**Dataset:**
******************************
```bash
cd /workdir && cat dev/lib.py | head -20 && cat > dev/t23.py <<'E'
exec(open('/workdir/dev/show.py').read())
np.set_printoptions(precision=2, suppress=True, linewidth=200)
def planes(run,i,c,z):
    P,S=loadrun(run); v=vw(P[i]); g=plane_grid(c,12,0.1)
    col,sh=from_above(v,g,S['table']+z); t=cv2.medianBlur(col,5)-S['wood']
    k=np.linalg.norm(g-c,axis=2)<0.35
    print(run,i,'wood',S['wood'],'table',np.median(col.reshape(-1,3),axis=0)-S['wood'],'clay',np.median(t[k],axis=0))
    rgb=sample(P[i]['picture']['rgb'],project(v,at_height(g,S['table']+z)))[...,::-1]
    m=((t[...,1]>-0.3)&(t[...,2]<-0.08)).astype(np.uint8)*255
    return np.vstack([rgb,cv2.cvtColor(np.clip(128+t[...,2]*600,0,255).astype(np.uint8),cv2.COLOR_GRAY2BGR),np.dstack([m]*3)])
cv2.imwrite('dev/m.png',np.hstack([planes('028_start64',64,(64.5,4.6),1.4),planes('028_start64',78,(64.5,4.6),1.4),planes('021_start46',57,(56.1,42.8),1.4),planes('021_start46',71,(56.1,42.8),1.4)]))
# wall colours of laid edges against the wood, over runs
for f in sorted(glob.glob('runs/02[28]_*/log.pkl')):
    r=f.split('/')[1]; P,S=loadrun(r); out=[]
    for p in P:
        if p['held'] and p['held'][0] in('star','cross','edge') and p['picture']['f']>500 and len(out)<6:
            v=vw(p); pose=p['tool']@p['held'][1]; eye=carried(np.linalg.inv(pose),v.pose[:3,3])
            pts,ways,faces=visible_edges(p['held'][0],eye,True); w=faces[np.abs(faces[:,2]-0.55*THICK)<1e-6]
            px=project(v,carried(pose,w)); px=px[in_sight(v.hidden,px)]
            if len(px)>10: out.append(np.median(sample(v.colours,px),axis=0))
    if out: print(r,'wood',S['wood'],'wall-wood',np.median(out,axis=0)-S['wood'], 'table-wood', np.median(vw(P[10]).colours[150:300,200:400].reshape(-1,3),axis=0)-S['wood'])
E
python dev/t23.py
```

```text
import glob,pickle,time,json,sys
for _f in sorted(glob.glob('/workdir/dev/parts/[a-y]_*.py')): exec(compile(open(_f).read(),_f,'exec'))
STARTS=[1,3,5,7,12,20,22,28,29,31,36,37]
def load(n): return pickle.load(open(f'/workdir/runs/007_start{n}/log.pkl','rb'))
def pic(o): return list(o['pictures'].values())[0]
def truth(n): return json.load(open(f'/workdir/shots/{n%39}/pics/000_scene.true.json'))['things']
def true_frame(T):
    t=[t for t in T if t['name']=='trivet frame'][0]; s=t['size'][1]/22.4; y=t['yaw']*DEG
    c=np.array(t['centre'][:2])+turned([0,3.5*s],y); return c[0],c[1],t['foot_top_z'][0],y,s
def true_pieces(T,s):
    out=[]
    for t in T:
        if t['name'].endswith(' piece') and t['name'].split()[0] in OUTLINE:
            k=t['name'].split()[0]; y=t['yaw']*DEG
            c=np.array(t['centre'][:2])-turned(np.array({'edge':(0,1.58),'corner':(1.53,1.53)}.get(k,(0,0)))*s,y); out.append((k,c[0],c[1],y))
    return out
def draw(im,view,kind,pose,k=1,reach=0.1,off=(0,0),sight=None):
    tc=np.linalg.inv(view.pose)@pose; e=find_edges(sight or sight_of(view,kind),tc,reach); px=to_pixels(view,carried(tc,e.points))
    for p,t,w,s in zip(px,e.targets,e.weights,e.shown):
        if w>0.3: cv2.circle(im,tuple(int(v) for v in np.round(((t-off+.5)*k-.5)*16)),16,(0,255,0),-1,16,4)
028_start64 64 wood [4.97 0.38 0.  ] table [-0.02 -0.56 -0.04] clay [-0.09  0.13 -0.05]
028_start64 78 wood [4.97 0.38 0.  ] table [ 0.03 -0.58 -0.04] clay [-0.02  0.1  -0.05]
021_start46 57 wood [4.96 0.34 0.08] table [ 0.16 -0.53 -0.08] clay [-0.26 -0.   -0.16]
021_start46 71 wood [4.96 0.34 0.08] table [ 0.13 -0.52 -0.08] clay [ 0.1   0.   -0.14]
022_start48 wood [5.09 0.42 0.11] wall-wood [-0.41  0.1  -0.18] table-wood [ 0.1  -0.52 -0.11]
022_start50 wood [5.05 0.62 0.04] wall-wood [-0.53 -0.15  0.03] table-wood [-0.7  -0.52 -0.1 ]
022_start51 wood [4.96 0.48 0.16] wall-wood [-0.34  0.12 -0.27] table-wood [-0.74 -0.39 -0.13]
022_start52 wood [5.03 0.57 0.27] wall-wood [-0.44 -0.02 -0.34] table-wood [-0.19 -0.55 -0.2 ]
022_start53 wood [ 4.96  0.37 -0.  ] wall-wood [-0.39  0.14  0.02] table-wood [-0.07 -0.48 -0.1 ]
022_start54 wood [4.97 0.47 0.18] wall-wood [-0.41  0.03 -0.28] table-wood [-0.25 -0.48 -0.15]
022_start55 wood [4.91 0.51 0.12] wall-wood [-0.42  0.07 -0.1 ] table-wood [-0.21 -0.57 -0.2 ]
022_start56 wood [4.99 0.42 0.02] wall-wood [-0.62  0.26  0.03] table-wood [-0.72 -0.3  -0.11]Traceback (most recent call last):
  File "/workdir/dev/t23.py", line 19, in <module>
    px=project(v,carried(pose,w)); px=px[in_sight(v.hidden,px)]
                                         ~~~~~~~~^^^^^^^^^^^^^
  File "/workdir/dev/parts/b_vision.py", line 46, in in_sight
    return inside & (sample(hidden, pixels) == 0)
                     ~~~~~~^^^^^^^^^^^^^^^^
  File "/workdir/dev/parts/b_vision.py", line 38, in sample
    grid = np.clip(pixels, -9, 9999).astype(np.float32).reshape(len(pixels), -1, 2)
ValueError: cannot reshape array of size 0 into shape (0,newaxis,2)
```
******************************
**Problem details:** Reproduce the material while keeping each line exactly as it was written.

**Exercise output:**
```bash
cd /workdir && cat dev/lib.py | head -20 && cat > dev/t23.py <<'E'
exec(open('/workdir/dev/show.py').read())
np.set_printoptions(precision=2, suppress=True, linewidth=200)
def planes(run,i,c,z):
    P,S=loadrun(run); v=vw(P[i]); g=plane_grid(c,12,0.1)
    col,sh=from_above(v,g,S['table']+z); t=cv2.medianBlur(col,5)-S['wood']
    k=np.linalg.norm(g-c,axis=2)<0.35
    print(run,i,'wood',S['wood'],'table',np.median(col.reshape(-1,3),axis=0)-S['wood'],'clay',np.median(t[k],axis=0))
    rgb=sample(P[i]['picture']['rgb'],project(v,at_height(g,S['table']+z)))[...,::-1]
    m=((t[...,1]>-0.3)&(t[...,2]<-0.08)).astype(np.uint8)*255
    return np.vstack([rgb,cv2.cvtColor(np.clip(128+t[...,2]*600,0,255).astype(np.uint8),cv2.COLOR_GRAY2BGR),np.dstack([m]*3)])
cv2.imwrite('dev/m.png',np.hstack([planes('028_start64',64,(64.5,4.6),1.4),planes('028_start64',78,(64.5,4.6),1.4),planes('021_start46',57,(56.1,42.8),1.4),planes('021_start46',71,(56.1,42.8),1.4)]))
# wall colours of laid edges against the wood, over runs
for f in sorted(glob.glob('runs/02[28]_*/log.pkl')):
    r=f.split('/')[1]; P,S=loadrun(r); out=[]
    for p in P:
        if p['held'] and p['held'][0] in('star','cross','edge') and p['picture']['f']>500 and len(out)<6:
            v=vw(p); pose=p['tool']@p['held'][1]; eye=carried(np.linalg.inv(pose),v.pose[:3,3])
            pts,ways,faces=visible_edges(p['held'][0],eye,True); w=faces[np.abs(faces[:,2]-0.55*THICK)<1e-6]
            px=project(v,carried(pose,w)); px=px[in_sight(v.hidden,px)]
            if len(px)>10: out.append(np.median(sample(v.colours,px),axis=0))
    if out: print(r,'wood',S['wood'],'wall-wood',np.median(out,axis=0)-S['wood'], 'table-wood', np.median(vw(P[10]).colours[150:300,200:400].reshape(-1,3),axis=0)-S['wood'])
E
python dev/t23.py
```

```text
import glob,pickle,time,json,sys
for _f in sorted(glob.glob('/workdir/dev/parts/[a-y]_*.py')): exec(compile(open(_f).read(),_f,'exec'))
STARTS=[1,3,5,7,12,20,22,28,29,31,36,37]
def load(n): return pickle.load(open(f'/workdir/runs/007_start{n}/log.pkl','rb'))
def pic(o): return list(o['pictures'].values())[0]
def truth(n): return json.load(open(f'/workdir/shots/{n%39}/pics/000_scene.true.json'))['things']
def true_frame(T):
    t=[t for t in T if t['name']=='trivet frame'][0]; s=t['size'][1]/22.4; y=t['yaw']*DEG
    c=np.array(t['centre'][:2])+turned([0,3.5*s],y); return c[0],c[1],t['foot_top_z'][0],y,s
def true_pieces(T,s):
    out=[]
    for t in T:
        if t['name'].endswith(' piece') and t['name'].split()[0] in OUTLINE:
            k=t['name'].split()[0]; y=t['yaw']*DEG
            c=np.array(t['centre'][:2])-turned(np.array({'edge':(0,1.58),'corner':(1.53,1.53)}.get(k,(0,0)))*s,y); out.append((k,c[0],c[1],y))
    return out
def draw(im,view,kind,pose,k=1,reach=0.1,off=(0,0),sight=None):
    tc=np.linalg.inv(view.pose)@pose; e=find_edges(sight or sight_of(view,kind),tc,reach); px=to_pixels(view,carried(tc,e.points))
    for p,t,w,s in zip(px,e.targets,e.weights,e.shown):
        if w>0.3: cv2.circle(im,tuple(int(v) for v in np.round(((t-off+.5)*k-.5)*16)),16,(0,255,0),-1,16,4)
028_start64 64 wood [4.97 0.38 0.  ] table [-0.02 -0.56 -0.04] clay [-0.09  0.13 -0.05]
028_start64 78 wood [4.97 0.38 0.  ] table [ 0.03 -0.58 -0.04] clay [-0.02  0.1  -0.05]
021_start46 57 wood [4.96 0.34 0.08] table [ 0.16 -0.53 -0.08] clay [-0.26 -0.   -0.16]
021_start46 71 wood [4.96 0.34 0.08] table [ 0.13 -0.52 -0.08] clay [ 0.1   0.   -0.14]
022_start48 wood [5.09 0.42 0.11] wall-wood [-0.41  0.1  -0.18] table-wood [ 0.1  -0.52 -0.11]
022_start50 wood [5.05 0.62 0.04] wall-wood [-0.53 -0.15  0.03] table-wood [-0.7  -0.52 -0.1 ]
022_start51 wood [4.96 0.48 0.16] wall-wood [-0.34  0.12 -0.27] table-wood [-0.74 -0.39 -0.13]
022_start52 wood [5.03 0.57 0.27] wall-wood [-0.44 -0.02 -0.34] table-wood [-0.19 -0.55 -0.2 ]
022_start53 wood [ 4.96  0.37 -0.  ] wall-wood [-0.39  0.14  0.02] table-wood [-0.07 -0.48 -0.1 ]
022_start54 wood [4.97 0.47 0.18] wall-wood [-0.41  0.03 -0.28] table-wood [-0.25 -0.48 -0.15]
022_start55 wood [4.91 0.51 0.12] wall-wood [-0.42  0.07 -0.1 ] table-wood [-0.21 -0.57 -0.2 ]
022_start56 wood [4.99 0.42 0.02] wall-wood [-0.62  0.26  0.03] table-wood [-0.72 -0.3  -0.11]Traceback (most recent call last):
  File "/workdir/dev/t23.py", line 19, in <module>
    px=project(v,carried(pose,w)); px=px[in_sight(v.hidden,px)]
                                         ~~~~~~~~^^^^^^^^^^^^^
  File "/workdir/dev/parts/b_vision.py", line 46, in in_sight
    return inside & (sample(hidden, pixels) == 0)
                     ~~~~~~^^^^^^^^^^^^^^^^
  File "/workdir/dev/parts/b_vision.py", line 38, in sample
    grid = np.clip(pixels, -9, 9999).astype(np.float32).reshape(len(pixels), -1, 2)
ValueError: cannot reshape array of size 0 into shape (0,newaxis,2)
```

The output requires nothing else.